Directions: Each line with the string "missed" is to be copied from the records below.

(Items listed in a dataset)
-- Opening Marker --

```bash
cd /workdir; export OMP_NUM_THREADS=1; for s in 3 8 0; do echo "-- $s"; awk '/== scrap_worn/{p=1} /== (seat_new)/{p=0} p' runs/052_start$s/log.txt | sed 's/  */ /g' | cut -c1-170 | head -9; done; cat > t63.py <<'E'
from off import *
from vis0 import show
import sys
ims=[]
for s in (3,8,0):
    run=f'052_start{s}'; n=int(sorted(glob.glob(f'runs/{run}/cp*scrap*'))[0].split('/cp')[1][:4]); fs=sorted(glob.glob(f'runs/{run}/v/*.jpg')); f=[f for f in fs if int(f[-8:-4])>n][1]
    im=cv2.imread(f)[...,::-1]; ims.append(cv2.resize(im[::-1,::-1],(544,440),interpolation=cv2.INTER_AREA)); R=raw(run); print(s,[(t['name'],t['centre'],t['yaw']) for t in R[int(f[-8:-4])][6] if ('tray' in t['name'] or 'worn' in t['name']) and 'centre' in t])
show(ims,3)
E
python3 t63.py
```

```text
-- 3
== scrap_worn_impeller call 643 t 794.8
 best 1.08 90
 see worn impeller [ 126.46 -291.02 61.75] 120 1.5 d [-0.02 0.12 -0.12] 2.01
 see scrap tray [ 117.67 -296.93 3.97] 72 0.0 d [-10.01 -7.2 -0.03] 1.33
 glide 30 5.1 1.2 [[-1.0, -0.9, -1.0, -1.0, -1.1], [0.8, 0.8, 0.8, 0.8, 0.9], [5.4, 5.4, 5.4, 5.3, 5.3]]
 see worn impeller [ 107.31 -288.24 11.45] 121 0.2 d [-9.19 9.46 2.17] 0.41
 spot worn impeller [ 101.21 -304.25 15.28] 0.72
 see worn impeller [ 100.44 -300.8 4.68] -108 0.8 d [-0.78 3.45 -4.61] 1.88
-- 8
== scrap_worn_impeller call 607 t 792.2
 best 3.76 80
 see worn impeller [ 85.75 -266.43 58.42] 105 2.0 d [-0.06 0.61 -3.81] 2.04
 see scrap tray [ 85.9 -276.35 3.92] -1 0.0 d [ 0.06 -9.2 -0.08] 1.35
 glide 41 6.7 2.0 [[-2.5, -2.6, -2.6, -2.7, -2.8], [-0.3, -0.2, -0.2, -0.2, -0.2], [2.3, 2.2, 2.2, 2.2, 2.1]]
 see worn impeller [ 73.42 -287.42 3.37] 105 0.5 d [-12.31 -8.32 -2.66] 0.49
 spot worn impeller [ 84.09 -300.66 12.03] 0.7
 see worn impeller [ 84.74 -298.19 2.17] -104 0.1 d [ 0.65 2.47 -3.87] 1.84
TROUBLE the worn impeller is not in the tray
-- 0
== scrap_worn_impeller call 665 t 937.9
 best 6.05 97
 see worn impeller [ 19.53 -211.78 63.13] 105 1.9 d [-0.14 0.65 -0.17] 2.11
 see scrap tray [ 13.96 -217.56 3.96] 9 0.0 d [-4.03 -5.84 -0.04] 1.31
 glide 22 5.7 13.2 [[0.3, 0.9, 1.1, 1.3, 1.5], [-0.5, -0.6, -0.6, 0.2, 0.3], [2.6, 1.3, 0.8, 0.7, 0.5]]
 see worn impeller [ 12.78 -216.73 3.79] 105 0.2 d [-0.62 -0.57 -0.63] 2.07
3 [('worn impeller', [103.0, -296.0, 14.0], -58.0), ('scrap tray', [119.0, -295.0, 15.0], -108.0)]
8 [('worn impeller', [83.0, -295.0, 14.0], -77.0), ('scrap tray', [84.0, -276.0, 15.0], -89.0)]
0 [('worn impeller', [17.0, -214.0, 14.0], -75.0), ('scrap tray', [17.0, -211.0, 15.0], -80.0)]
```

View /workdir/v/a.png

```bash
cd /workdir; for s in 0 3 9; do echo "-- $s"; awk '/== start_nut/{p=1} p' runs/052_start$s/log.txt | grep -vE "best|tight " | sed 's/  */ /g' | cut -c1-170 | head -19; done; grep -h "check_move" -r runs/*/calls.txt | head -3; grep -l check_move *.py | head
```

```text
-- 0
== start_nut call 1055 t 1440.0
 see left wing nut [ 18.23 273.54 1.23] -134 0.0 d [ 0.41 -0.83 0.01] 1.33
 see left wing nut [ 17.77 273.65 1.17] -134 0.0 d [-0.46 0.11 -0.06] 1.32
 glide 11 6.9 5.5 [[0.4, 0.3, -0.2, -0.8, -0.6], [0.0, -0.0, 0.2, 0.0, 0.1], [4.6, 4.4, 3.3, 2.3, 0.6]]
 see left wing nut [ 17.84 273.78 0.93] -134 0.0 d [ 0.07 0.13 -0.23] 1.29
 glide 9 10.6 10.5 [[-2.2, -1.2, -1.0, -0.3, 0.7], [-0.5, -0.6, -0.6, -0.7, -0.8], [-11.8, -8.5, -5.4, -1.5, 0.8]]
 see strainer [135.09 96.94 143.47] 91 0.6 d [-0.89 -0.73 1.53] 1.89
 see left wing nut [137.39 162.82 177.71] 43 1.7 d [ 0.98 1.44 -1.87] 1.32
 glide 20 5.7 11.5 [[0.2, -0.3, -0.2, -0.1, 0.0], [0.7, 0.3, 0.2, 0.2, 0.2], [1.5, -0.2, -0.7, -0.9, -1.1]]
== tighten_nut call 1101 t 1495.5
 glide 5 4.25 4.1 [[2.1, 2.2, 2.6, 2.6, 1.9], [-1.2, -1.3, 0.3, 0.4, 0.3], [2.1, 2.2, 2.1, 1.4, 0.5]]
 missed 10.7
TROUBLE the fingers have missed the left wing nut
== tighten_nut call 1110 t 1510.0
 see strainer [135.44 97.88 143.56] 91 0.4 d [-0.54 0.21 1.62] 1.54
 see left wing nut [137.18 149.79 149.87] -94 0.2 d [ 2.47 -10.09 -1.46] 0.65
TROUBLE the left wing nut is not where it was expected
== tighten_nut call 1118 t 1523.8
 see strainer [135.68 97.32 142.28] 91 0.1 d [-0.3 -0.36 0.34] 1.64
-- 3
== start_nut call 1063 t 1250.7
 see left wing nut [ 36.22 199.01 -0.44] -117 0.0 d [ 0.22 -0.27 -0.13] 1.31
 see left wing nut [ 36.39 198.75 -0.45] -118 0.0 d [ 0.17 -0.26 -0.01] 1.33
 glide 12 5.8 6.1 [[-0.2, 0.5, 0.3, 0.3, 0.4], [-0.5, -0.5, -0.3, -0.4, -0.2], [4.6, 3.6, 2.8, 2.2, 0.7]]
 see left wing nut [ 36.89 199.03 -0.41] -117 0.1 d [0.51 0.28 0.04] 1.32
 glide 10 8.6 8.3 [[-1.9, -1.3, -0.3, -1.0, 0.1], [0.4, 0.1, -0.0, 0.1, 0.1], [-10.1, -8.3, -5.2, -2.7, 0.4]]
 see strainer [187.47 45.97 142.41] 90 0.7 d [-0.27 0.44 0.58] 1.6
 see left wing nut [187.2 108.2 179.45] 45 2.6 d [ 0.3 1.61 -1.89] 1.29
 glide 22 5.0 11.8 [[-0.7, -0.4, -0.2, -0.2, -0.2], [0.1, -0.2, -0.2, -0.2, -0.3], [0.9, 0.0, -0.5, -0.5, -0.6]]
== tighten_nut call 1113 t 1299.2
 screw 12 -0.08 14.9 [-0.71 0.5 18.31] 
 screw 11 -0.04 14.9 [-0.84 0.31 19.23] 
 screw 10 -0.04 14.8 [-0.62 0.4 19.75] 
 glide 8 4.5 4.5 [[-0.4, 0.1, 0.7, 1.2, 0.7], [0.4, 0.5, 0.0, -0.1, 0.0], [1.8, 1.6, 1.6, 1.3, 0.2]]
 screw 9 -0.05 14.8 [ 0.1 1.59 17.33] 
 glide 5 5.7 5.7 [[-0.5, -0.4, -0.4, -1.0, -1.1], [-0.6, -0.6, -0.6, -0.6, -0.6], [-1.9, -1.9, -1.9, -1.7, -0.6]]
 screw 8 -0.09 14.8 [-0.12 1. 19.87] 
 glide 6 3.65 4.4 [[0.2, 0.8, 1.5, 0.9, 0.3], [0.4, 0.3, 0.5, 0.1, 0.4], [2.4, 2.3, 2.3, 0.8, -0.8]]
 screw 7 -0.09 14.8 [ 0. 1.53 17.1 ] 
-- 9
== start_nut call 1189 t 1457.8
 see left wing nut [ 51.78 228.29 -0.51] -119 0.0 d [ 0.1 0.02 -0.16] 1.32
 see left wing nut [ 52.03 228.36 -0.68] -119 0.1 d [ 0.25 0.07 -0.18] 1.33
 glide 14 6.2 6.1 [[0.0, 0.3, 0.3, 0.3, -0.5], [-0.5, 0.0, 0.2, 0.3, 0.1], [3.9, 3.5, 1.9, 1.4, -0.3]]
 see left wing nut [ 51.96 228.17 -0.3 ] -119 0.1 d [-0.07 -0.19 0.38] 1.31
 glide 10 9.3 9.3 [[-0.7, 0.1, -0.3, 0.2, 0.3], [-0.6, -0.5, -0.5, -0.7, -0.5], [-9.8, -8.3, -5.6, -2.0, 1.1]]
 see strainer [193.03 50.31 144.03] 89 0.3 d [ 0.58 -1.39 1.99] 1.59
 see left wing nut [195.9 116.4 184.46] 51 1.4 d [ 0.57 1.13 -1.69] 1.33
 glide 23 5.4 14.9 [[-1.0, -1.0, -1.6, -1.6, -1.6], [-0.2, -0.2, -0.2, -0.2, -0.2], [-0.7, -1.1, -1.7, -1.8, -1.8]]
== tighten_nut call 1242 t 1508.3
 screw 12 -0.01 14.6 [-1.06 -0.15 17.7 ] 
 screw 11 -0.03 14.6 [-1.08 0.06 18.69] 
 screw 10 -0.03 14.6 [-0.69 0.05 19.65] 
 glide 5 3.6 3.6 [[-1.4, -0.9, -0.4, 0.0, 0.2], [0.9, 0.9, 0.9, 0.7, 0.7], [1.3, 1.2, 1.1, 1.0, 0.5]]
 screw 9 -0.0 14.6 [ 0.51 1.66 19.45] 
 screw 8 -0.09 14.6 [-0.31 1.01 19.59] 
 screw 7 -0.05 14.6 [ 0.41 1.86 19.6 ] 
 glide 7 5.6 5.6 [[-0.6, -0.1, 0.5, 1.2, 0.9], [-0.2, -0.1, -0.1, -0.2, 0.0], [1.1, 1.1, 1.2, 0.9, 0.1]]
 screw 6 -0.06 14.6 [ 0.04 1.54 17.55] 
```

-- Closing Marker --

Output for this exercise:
 missed 10.7
TROUBLE the fingers have missed the left wing nut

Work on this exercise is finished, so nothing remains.